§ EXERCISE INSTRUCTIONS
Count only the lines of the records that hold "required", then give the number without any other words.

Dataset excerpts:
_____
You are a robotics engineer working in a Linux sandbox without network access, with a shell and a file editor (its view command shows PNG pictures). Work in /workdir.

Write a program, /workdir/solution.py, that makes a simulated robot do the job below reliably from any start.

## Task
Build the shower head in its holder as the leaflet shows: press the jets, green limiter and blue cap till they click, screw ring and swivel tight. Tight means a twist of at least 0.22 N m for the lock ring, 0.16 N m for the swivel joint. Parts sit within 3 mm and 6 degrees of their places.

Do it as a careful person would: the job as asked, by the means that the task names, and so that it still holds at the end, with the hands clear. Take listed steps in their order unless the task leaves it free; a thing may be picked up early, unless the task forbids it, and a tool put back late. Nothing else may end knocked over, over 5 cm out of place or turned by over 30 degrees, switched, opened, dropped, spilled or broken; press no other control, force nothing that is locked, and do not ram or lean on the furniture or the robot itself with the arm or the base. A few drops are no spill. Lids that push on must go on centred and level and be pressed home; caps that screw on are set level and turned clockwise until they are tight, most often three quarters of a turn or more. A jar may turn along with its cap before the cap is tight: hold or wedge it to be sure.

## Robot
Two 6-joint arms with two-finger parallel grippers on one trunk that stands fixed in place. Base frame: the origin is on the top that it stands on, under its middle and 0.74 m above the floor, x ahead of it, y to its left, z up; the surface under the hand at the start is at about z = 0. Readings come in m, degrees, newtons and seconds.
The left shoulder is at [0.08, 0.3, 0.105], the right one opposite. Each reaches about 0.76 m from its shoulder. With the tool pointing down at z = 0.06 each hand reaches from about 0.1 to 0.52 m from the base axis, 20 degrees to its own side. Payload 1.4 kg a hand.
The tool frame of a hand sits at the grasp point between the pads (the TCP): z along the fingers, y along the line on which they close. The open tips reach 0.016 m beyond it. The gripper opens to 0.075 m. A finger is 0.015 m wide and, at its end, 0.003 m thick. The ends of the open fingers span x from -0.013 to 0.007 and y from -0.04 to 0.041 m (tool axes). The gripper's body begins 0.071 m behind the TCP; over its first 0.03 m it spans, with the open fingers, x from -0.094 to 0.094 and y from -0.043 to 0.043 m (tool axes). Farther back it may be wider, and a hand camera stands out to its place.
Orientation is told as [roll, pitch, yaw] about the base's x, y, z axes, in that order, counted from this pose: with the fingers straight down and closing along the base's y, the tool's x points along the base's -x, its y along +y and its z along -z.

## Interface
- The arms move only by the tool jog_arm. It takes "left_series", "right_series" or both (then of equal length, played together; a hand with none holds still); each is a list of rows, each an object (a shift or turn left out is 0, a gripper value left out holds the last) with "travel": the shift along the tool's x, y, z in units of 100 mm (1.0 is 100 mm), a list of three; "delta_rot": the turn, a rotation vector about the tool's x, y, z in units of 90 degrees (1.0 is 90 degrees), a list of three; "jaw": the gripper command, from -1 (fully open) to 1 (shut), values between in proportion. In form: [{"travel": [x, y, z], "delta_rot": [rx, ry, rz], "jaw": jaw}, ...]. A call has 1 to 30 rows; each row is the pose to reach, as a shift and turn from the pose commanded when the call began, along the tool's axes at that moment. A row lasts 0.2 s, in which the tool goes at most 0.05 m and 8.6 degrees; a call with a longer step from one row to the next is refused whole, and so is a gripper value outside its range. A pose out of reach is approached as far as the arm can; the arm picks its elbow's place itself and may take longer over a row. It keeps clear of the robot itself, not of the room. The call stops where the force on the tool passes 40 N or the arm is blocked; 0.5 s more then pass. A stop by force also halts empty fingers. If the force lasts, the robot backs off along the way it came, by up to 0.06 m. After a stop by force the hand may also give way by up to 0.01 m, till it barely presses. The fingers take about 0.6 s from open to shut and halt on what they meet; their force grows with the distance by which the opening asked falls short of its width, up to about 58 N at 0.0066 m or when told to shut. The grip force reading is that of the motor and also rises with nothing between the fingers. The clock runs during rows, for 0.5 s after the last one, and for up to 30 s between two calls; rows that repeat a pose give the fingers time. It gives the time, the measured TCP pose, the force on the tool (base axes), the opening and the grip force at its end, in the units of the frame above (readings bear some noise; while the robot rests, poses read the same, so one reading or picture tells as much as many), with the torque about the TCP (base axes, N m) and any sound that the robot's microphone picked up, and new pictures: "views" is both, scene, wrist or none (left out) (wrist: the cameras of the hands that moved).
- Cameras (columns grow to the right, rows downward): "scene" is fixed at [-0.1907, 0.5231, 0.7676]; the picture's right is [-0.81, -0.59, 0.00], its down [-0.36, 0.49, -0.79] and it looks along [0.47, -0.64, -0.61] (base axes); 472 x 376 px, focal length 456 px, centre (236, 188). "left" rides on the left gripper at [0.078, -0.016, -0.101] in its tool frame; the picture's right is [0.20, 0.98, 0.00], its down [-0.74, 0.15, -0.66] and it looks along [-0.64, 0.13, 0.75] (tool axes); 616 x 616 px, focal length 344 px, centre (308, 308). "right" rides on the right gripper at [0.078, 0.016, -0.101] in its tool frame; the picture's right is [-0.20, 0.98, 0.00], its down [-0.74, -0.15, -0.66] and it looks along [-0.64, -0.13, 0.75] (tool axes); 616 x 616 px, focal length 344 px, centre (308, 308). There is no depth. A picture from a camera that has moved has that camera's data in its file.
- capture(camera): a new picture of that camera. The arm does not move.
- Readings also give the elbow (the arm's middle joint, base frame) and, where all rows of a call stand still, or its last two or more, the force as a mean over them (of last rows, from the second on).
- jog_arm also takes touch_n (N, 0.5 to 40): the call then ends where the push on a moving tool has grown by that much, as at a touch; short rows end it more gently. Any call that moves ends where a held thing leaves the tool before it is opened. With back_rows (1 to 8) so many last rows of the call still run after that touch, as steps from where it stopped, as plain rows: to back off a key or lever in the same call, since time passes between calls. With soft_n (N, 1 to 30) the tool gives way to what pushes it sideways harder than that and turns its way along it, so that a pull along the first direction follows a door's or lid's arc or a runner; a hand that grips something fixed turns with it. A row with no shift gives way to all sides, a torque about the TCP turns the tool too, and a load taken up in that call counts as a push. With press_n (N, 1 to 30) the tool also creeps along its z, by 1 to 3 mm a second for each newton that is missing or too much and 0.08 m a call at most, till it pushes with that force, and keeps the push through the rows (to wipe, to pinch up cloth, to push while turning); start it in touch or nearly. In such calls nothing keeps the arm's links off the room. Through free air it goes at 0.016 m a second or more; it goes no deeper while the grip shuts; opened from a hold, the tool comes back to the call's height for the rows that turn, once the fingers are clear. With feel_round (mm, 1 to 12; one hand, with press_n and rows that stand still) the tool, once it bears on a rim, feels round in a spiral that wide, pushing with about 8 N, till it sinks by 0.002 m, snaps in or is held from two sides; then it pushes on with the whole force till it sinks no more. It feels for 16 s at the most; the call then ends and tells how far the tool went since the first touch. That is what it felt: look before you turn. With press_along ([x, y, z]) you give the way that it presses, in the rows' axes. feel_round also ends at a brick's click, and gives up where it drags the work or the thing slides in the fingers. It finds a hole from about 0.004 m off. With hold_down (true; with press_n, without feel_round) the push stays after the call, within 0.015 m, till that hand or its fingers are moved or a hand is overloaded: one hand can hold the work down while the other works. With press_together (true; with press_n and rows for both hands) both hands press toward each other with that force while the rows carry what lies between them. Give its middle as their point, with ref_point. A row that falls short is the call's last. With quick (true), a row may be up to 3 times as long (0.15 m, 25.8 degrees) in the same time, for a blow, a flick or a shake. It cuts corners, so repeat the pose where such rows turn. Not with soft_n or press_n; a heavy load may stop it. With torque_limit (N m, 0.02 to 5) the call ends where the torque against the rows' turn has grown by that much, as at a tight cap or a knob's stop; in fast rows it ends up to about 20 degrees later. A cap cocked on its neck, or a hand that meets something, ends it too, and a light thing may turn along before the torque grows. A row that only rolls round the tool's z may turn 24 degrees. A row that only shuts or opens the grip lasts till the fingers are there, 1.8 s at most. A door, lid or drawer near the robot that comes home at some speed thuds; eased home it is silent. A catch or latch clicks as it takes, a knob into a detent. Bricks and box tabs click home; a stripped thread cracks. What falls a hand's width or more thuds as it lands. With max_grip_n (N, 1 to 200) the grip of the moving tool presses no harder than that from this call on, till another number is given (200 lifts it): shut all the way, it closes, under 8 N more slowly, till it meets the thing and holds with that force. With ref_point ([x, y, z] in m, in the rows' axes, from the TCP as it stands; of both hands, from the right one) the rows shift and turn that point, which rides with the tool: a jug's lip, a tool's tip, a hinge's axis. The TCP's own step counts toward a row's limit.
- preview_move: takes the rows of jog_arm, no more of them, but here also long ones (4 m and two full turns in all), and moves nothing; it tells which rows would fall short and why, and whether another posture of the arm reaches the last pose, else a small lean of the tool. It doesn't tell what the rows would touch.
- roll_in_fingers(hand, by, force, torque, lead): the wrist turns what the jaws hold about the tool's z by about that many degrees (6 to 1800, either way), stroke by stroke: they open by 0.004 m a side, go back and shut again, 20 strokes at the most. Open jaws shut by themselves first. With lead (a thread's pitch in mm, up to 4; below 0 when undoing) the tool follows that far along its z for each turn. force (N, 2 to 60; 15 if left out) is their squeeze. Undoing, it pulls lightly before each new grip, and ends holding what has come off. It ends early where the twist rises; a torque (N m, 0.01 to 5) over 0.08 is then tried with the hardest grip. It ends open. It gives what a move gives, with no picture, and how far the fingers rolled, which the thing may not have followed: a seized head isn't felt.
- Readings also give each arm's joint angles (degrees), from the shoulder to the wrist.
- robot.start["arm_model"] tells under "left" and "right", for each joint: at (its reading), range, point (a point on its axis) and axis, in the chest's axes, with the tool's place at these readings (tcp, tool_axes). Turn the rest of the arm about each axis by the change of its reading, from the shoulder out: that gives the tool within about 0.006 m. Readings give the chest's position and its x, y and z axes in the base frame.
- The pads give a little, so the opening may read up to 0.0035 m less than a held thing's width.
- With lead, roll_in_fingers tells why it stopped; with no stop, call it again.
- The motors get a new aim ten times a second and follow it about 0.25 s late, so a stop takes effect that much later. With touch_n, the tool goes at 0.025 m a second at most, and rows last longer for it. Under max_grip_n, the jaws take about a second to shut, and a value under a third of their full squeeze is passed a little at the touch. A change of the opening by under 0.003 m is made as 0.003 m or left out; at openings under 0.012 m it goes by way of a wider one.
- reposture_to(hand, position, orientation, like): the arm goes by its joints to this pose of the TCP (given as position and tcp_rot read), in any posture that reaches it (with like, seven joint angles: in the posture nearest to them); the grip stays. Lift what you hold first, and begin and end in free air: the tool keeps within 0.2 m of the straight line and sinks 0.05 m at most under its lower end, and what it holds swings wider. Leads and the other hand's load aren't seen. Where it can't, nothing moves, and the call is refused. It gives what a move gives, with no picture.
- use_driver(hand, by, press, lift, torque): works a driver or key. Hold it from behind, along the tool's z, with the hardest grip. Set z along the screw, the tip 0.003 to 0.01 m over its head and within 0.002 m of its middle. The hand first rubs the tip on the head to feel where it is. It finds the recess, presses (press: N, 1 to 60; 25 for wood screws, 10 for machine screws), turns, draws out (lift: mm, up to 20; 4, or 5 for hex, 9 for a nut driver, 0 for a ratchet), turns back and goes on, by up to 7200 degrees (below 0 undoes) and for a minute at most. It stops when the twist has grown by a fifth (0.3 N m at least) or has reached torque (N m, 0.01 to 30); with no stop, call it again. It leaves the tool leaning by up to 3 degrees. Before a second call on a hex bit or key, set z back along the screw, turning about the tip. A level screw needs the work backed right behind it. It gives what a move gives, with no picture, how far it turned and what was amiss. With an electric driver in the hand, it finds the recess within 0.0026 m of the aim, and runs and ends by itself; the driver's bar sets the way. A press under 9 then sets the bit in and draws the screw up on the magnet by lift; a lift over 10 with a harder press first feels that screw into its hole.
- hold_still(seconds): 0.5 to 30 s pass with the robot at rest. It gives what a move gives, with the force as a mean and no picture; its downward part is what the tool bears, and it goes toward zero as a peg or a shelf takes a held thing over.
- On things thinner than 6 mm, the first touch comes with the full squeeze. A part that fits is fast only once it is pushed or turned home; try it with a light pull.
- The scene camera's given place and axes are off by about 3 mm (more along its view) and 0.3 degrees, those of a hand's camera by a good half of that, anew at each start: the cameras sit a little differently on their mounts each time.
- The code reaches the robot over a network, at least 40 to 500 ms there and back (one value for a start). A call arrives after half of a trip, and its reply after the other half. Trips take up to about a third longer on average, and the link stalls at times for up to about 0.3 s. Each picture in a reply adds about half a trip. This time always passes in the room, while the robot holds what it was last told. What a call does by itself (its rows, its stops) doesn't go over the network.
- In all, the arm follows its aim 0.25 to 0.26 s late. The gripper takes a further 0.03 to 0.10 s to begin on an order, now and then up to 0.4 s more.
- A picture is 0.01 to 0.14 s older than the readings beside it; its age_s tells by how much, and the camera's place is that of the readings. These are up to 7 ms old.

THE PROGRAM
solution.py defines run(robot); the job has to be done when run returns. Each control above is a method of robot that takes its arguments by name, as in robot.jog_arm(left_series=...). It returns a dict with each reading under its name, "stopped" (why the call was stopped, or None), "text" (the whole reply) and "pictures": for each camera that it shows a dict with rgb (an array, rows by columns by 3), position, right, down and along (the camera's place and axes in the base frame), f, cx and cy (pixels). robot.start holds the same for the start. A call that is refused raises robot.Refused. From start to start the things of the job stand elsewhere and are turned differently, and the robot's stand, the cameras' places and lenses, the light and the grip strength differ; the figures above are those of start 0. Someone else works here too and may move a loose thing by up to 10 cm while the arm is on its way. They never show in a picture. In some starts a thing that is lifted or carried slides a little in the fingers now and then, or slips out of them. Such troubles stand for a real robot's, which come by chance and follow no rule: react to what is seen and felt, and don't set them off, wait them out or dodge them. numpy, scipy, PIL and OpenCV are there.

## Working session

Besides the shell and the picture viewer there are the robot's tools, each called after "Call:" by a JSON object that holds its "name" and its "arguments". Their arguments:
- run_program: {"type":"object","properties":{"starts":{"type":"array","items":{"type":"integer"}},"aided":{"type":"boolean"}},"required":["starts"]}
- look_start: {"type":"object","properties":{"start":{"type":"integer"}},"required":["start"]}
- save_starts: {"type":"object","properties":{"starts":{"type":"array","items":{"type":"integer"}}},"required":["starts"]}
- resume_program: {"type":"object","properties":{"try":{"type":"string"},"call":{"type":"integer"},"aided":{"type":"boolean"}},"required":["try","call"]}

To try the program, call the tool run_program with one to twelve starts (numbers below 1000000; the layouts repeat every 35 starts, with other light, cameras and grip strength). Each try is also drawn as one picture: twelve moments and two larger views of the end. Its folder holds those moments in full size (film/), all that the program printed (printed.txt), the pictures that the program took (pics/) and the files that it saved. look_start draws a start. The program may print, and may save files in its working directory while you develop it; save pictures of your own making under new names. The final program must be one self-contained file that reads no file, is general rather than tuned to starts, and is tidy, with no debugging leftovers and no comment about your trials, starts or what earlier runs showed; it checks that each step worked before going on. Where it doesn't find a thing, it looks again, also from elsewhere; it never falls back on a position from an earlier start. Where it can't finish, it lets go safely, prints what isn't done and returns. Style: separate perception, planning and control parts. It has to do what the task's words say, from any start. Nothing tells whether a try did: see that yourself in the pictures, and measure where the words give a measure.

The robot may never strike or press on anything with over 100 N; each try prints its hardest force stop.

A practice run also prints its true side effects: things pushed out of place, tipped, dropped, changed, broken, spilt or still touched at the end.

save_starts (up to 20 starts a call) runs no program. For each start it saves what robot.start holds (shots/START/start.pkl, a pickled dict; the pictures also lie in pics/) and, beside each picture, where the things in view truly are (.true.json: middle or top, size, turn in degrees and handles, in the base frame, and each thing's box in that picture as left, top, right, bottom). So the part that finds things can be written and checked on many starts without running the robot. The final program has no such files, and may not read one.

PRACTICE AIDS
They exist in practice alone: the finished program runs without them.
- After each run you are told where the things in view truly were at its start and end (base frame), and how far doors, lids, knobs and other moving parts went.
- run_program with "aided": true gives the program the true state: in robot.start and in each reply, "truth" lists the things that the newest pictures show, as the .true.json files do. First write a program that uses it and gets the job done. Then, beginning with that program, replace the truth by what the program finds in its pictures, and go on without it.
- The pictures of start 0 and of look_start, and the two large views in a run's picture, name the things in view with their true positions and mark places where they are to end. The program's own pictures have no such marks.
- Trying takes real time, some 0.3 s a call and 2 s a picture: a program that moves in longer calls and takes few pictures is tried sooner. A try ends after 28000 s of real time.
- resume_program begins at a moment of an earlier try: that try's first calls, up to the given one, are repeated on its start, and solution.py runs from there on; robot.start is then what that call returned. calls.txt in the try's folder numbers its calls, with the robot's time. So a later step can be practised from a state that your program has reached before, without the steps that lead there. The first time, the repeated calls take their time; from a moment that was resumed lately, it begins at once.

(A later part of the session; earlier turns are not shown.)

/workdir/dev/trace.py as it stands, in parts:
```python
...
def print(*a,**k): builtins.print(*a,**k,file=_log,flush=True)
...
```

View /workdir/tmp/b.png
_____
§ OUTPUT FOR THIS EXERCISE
4